COMPOSITION DU TRIBUNAL
Président : Vincent TRIDON
Greffier : Sophie ZUGER
DÉBATS
À l’audience publique du lundi 03 novembre 2025.
JUGEMENT
Réputé contradictoire et prononcé en premier ressort, par mise à disposition publique au greffe le 12 janvier 2026 à partir de 14 heures, les parties présentes en ayant été avisées lors des débats, et signé par Vincent TRIDON, président, et Sophie ZUGER, Greffier.
* Copie exécutoire délivrée le 12 JANVIER 2026
à : – Maître Olivier GSELL + retour des pièces LS
* Copie simple délivrée le 12 JANVIER 2026
à : – Mme [T] [K] LS
— M. [E] [B] LS
— Sous-Préfecture de [Localité 8]
— Me SCHNEIDER, CDJ à [Localité 6]
********
EXPOSE DU LITIGE
Par acte sous seing privé du 28 janvier 2023, M. [N] [W] et Mme [Z] [R] épouse [W] ont donné à bail à M. [E] [B] et Mme [T] [K] un logement situé [Adresse 2] à [Localité 5].
Suite à des plaintes du voisinage, M. et Mme [W] ont envoyé par lettre recommandée datée du 29 juillet 2024 une mise en demeure à M. [B] et Mme [K] pour leur rappeler leurs obligations et leur enjoindre de modifier leur comportement, sans succès.
Par acte délivré le 4 août 2025, M. et Mme [W] ont fait assigner M. [B] et Mme [K] devant le juge des contentieux de la protection de Sélestat aux fins d’obtenir la résiliation du contrat de location, l’expulsion de M. [B] et Mme [K] ainsi que diverses sommes.
L’affaire a été retenue pour être plaidée à la première audience du 3 novembre 2025.
M. et Mme [W], par l’intermédiaire de leur conseil, ont repris oralement le bénéfice de leur assignation aux termes de laquelle ils sollicitent du juge, sous le bénéfice de l’exécution provisoire, de :
— juger la demande régulière et recevable ;
— prononcer la résiliation judiciaire du contrat de bail entre les parties en raison des arriérés locatifs et des troubles anormaux du vosiinage ;
En conséquence,
— ordonner l’expulsion de Mme [T] [K] et M. [E] [B], ainsi que tout occupant de leur chef et de leurs biens, de l’appartement qu’ils occupent dans l’immeuble, au besoin avec le concours de la force publique ;
— ordonner le cas échéant le transport et la séquestration des meubles et objets mobiliers garnissant les lieux et appartenant à Mme [T] [K] et M. [E] [B] dans un garde-meubles ou dans tout autre lieu au choix du bailleur aux frais, risques et périls de Mme [T] [K] et M. [E] [B] et ce en garantie de toutes sommes qui pourront être dues ;
— condamner solidairement, subsidiairement in solidum, M. [B] et Mme [K] à régler à M. et Mme [W] la somme de 4 094 euros au titre des arriérés de loyers et provisions sur charges arrêtés à la date du 6 juillet 2025, majorée des intérêts légaux à compter de la date d’exigibilité de chacune des échéances de loyers impayés ;
— condamner in solidum M. [B] et Mme [K] au paiement d’une indemnité mensuelle d’occupation d’un montant de 960 euros par mois en cas de maintien dans les lieux de M. [B] et Mme [K] à compter du jugement de résiliation judiciaire et ce jusqu’à la date effective de sortie des lieux ;
En tout état de cause,
— juger que les intérêts échus par année entière se capitaliseront en vertu des dispositions de l’article 1343-2 du code civil ;
— condamner in solidum M. [B] et Mme [K] aux entiers frais et dépens de l’instance ;
— condamner in solidum M. [B] et Mme [K] à verser à M. et Mme [W] la somme de 2 000 euros au titre de l’article 700 du code de procédure civile.

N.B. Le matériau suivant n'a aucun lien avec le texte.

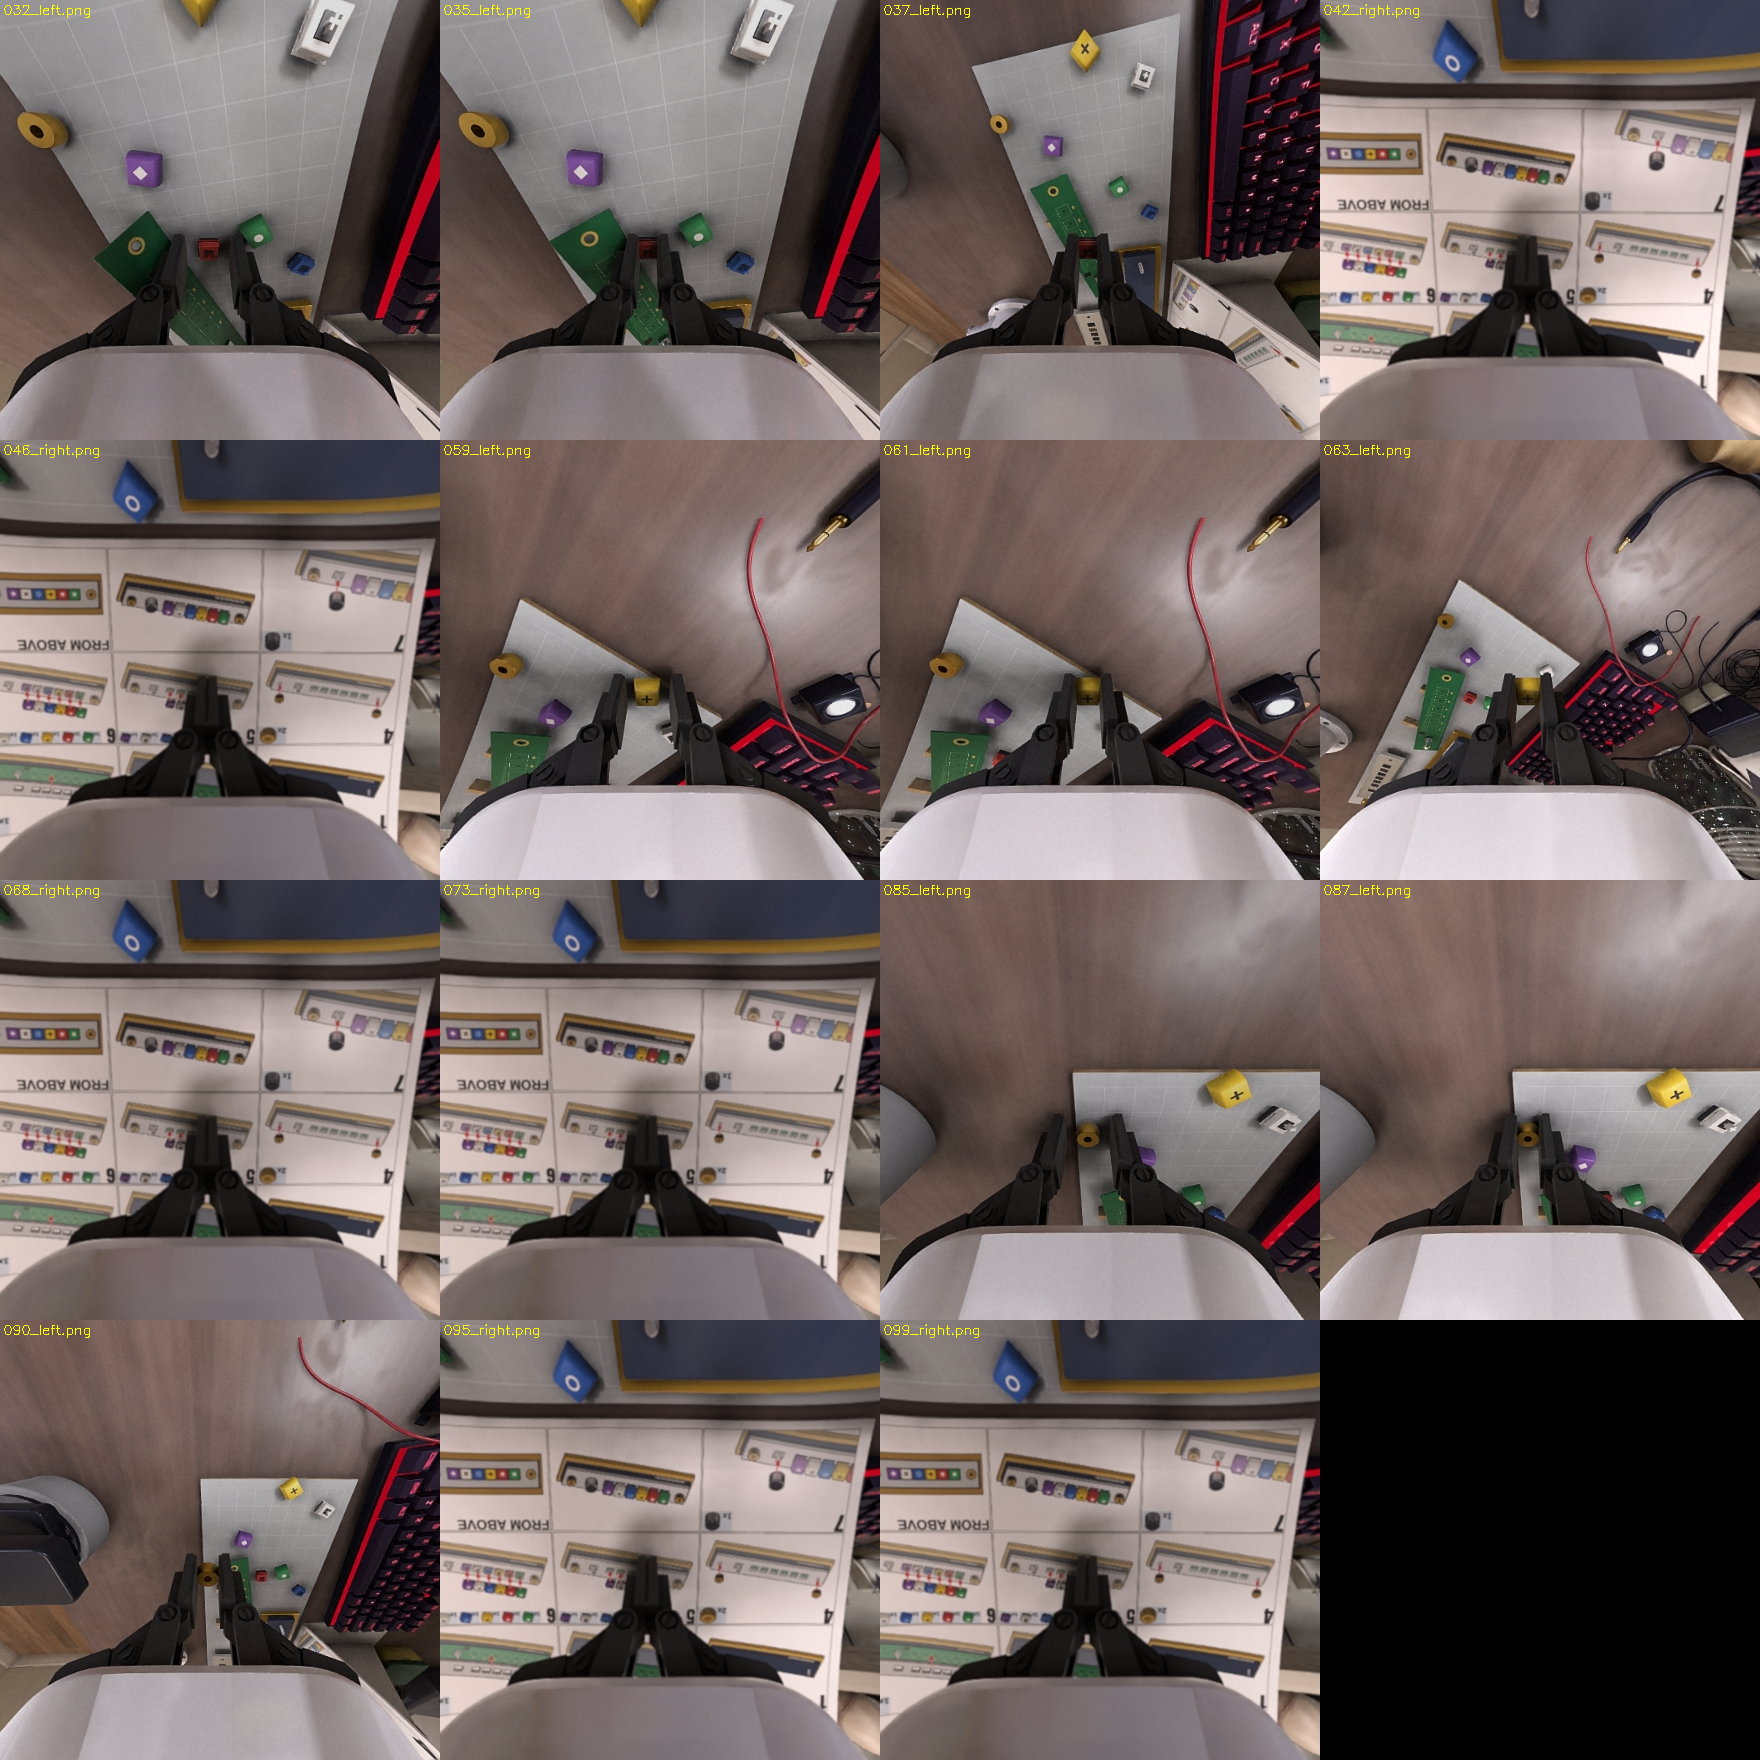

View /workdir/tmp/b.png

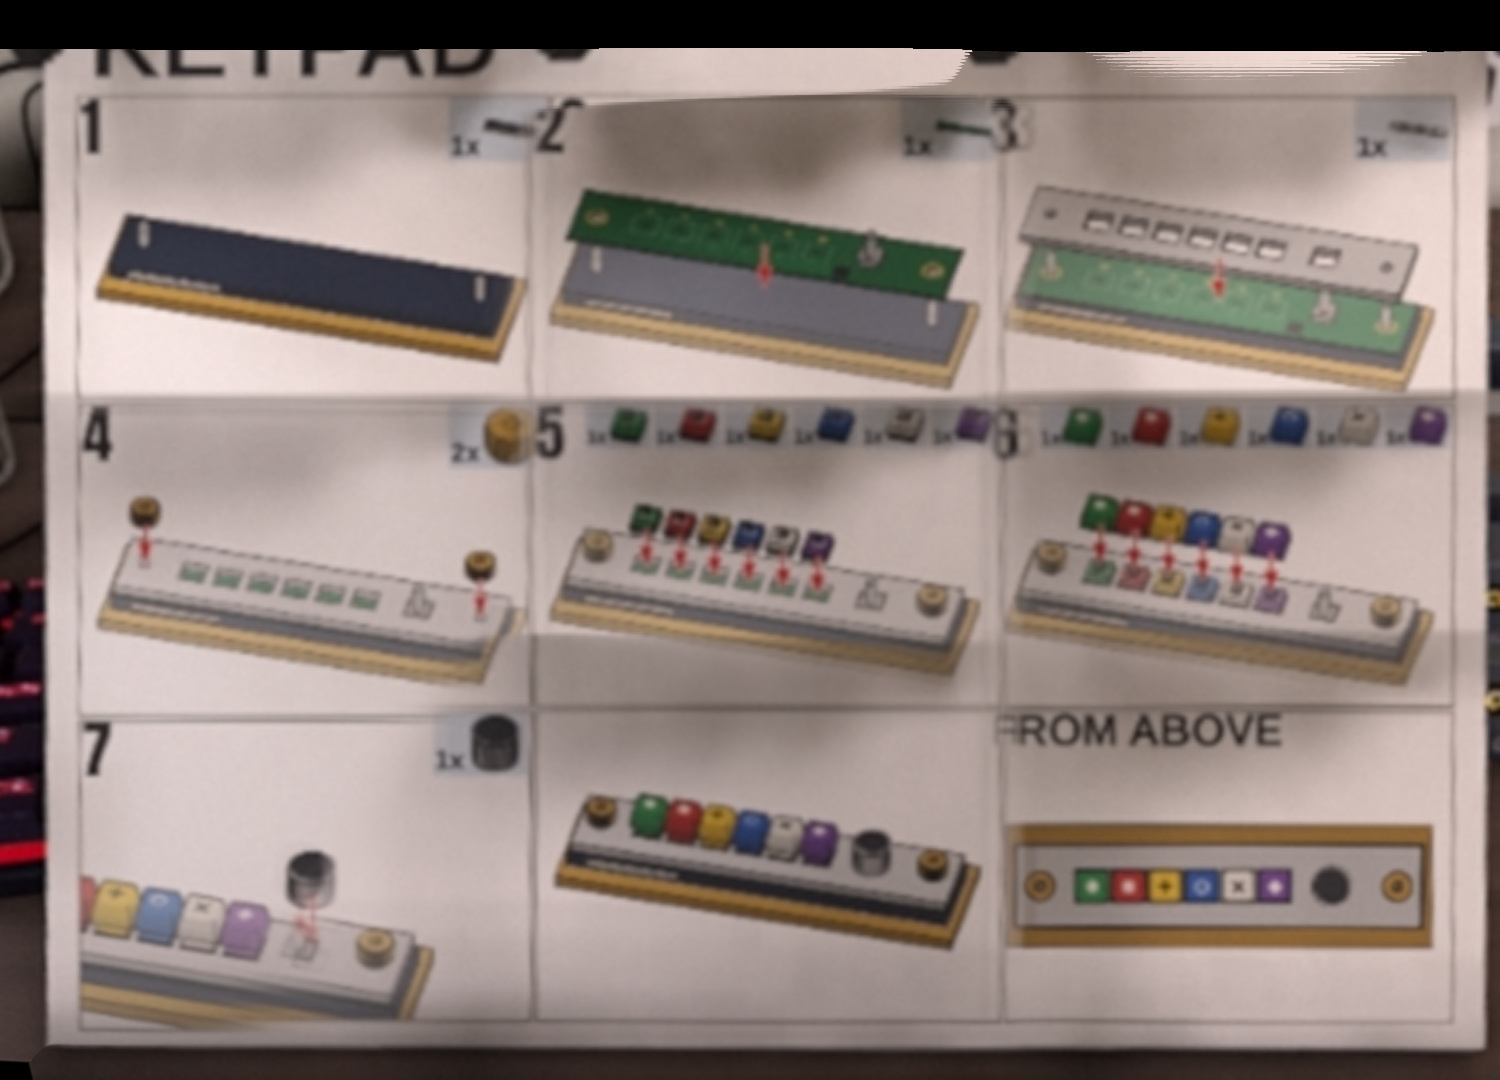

M. [B] et Mme [K] bien que régulièrement assignés, étaient absents et n’étaient pas représentés.
A l’issue des débats, l’affaire a été mise en délibéré au 12 janvier 2026, par mise à disposition au greffe.
EXPOSE DES MOTIFS
Malgré l’absence de M. [B] et Mme [K], il convient de statuer sur les demandes de M. et Mme [W], après avoir vérifié, conformément aux dispositions de l’article 472 du code de procédure civile, que celles-ci sont régulières, recevables et bien fondées.
Sur la résiliation du bail
L’article 1103 du code civil dispose :
« Les contrats légalement formés tiennent lieu de loi à ceux qui les ont faits. »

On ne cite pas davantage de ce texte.